Président du Sénégal à l’époque, Wade était le premier chef d’État à s’être rendu dans le fief des rebelles de Benghazi. Faisant du Sénégal le premier pays à avoir reconnu, le 27 mai, le CNT comme « seul représentant légitime du peuple libyen », Abdoulaye Wade a passé environ sept heures dans le fief des insurgés, dont il avait déjà reçu une délégation, fin mai 2011. Ces actions imprudentes et inexplicables à l’époque sont désormais plus compréhensibles. La présence de Wade sur le territoire Libyen n’était pas pour la médiation mais pour accomplir des missions sur commande pour le président français de l’époque.
Dans une déclaration au magazine panafricaine « Jeune Afrique » datant du 15 juin 2011, soit le jour même de sa visite en Libye, l’ancien chef de l’État sénégalais a été trahi par ses propres mots. « J’ai conseillé à plusieurs reprises à Kadhafi de quitter le pouvoir avant que la Cour pénale internationale ne se saisisse de son cas » a-t-il affirmé en oubliant qu’il n’avait pas le droit de s’ingérer dans les affaires internes d’un pays ami du Sénégal.
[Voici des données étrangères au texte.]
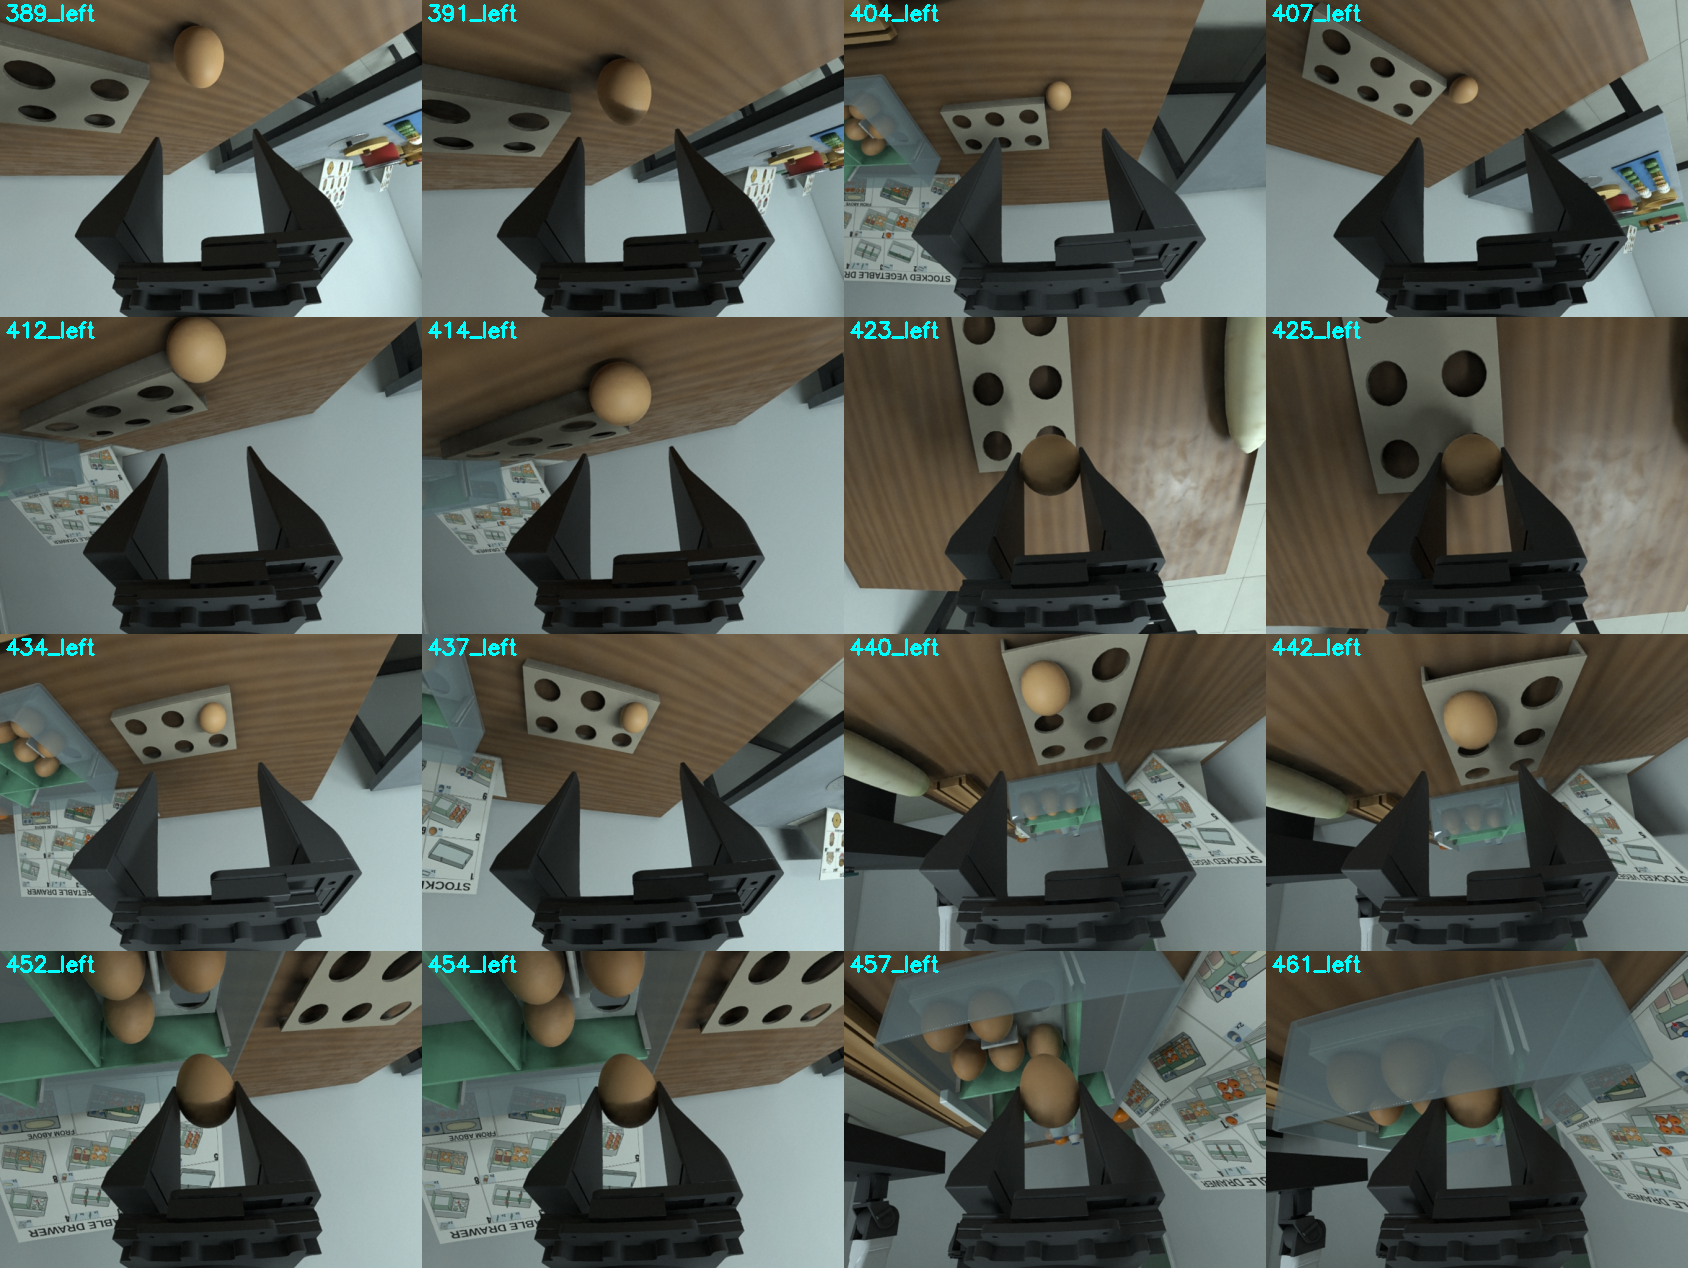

Karim Wade, le bénéficiaire
« Tel père, tel fils », c’est le message envoyé aux sénégalais par l’homme qui a fait tomber Nicolas Sarkozy afin d’attirer leur attention sur la nature de Karim Wade. Pour Ziad Takieddine, l’argent amassé par le père avait le fils comme bénéficiaire. Toutefois, ces propos ne sont pas nouveaux. En effet, les juridictions spécialisées dans la lutte contre la fraude au Sénégal se sont déjà intéressées à plusieurs affaires remontant jusqu’au fils « prodige » d’Abdoulaye Wade. En 2013 notamment, le Procureur spécial avait été informé grâce à la coopération judiciaire d’une remise de 20 millions d’euros offerts au Sénégal en guise de don quelques mois auparavant. Le montant a rapidement disparu des caisses de l’État pour se retrouver entre les mains de l’un des proches collaborateurs du régime de Wade, avaient affirmé plusieurs journaux à l’époque.
Un montant de 20 millions de dollars a été donc suffisant pour le père Wade pour assurer l’avenir de son fils Karim. C’était également le prix pour trahir une amitié de longue date avec le guide libyen Muammar Kadhafi. En effet, celui qui avait demandé aux sénégalais d’élire Wade Président à vie est passé rapidement du rang d’ami intime à « pas ami du tout ». Après sa visite à Bengazi en 2011, Abdoulaye Wade n’a pas hésité à nier toute amitié avec celui qu’il s’apprêtait à trahir. Mais pour les personnes qui ont connu les relations entre les deux hommes, il n y a aucun doute, « si Kadhafi n’est pas l’ami de Wade, alors Wade n’a pas d’amis ».